While the eldest tv daughter is mired in the kitchen, the dad and two younger daughters have fun in the snow, riding circular plastic saucers sliding down hills, saucers I don't remember seeing until the early-1970s, but we had an aluminum toboggan big enough for three, as the 1940s episode has, and there was always cardboard around Willmore Park near the McLeod River, the best tobogganing place, about ten kilometres south of our house.  Dad didn't toboggan; he said that years earlier he'd tobogganed into a prickly bush that stripped the skin from one of his legs.  I thought of that years later, when I jumped through a fire that had moved from the grass around my Hudson's Bay staff house in Fort Providence and started burning a wall of the house.  I jumped through the rising fire and ran around the front of the house for a pail of water from the kitchen.  I put out the fire, leaving only a black singe a couple feet up the wall:  I was in short pants and the fire burned the hair off at least one leg.  Many years later, I would lose every hair on my body to cancer treatment. 

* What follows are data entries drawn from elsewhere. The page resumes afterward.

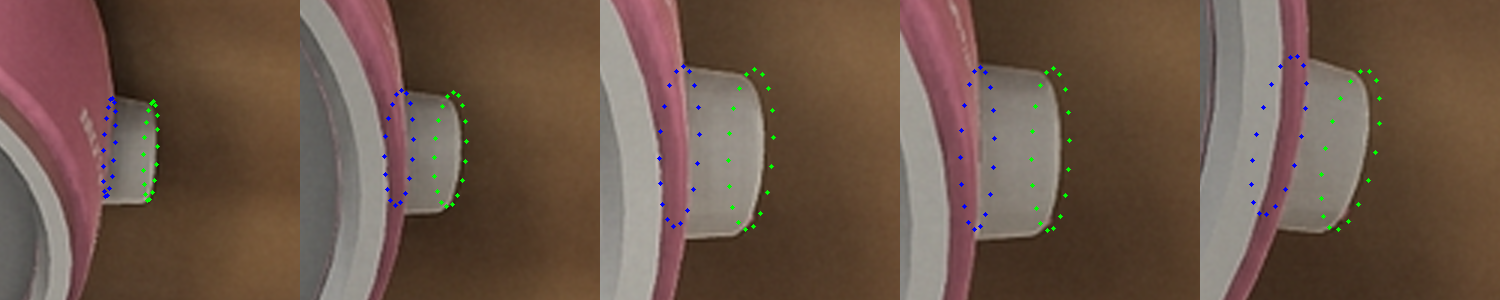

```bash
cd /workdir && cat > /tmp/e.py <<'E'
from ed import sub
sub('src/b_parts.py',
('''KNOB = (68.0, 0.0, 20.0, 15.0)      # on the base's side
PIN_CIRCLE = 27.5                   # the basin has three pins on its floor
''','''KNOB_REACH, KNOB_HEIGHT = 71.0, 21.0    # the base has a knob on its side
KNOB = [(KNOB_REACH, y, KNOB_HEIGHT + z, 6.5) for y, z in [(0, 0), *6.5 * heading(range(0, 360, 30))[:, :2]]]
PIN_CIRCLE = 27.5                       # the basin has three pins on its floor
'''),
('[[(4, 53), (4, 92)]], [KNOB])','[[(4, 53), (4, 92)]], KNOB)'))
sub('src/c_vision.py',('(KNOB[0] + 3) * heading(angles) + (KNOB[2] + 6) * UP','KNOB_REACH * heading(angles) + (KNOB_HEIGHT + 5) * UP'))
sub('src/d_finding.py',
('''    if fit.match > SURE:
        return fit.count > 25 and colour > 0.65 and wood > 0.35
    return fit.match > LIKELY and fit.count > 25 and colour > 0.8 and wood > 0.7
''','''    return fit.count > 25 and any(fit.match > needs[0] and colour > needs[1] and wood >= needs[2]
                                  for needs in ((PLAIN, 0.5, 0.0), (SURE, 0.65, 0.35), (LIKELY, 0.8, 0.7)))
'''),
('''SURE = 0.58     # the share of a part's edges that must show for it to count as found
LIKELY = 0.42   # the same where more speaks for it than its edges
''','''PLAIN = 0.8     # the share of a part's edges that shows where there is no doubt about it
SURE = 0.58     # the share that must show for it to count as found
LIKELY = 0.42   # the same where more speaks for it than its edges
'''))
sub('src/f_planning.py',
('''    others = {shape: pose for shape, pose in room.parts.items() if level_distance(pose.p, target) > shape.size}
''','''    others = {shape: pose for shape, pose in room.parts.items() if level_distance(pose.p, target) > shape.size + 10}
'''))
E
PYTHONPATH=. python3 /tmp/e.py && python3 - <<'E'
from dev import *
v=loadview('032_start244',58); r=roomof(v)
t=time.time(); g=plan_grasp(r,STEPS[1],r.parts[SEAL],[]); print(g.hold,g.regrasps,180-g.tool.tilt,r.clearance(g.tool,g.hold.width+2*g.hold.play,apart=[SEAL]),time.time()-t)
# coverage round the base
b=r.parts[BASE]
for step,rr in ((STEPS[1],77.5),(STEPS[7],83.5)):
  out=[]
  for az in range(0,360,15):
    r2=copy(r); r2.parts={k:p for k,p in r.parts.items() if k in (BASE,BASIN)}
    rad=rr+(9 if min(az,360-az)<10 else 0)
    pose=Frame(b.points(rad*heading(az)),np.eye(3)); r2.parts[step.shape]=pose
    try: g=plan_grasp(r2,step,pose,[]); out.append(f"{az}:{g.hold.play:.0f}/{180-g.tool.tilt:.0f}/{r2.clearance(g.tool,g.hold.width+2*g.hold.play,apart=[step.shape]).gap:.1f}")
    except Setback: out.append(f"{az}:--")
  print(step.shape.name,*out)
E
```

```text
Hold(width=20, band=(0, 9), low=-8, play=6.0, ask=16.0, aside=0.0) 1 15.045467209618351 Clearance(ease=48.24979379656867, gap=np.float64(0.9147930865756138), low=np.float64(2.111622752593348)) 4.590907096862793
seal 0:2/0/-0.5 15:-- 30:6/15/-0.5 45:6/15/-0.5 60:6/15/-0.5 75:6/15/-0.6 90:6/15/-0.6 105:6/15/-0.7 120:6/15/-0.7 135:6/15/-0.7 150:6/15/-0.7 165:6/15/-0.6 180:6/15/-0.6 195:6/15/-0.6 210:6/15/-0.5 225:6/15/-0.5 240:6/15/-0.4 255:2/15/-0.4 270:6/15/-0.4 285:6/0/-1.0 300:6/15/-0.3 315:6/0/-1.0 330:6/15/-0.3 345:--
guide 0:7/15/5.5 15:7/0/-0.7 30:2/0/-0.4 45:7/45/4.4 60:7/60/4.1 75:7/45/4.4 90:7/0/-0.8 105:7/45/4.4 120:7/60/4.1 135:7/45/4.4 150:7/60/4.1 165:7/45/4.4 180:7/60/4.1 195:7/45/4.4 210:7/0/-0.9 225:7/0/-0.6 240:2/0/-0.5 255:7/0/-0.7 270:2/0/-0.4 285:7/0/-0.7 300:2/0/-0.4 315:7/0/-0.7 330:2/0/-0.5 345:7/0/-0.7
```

The episode narrator said that there was public encouragement to play outside in all weather.  In Grade 11 physical education, running outside was optional if it was colder than -30.  I ran my best two miles, 11:10, that year, outside, in -37.  In my Grade 4-6 school, we went into the bush near the school and shake or kick evergreen trees, then try to jump out of the way before their snow fell on us.  We'd also start rolling snowballs for snowmen, but more often merely combine the muscles of many children to make one snowball very big.  The tv dad gets indoor as well as outdoor exercise, using a Canadian air force exercise pamphlet I recognized because ten or so years ago I acquired one just like it at a used book sale.

Perhaps I like the 1950s episode more than the 1940s one because I'm used to the sniffy British accent of the narrator and the characters' sneers at the old-style food and gadgets. 

I like spam and I can make pancakes from scratch, two novelties for the tv mom, but not for my mom, or for me, or for my daughter.  This cute show bursts with reminders of yesteryear, and of this now, for those of us who see history as a force making us what we are, not as an irrelevant curiosity.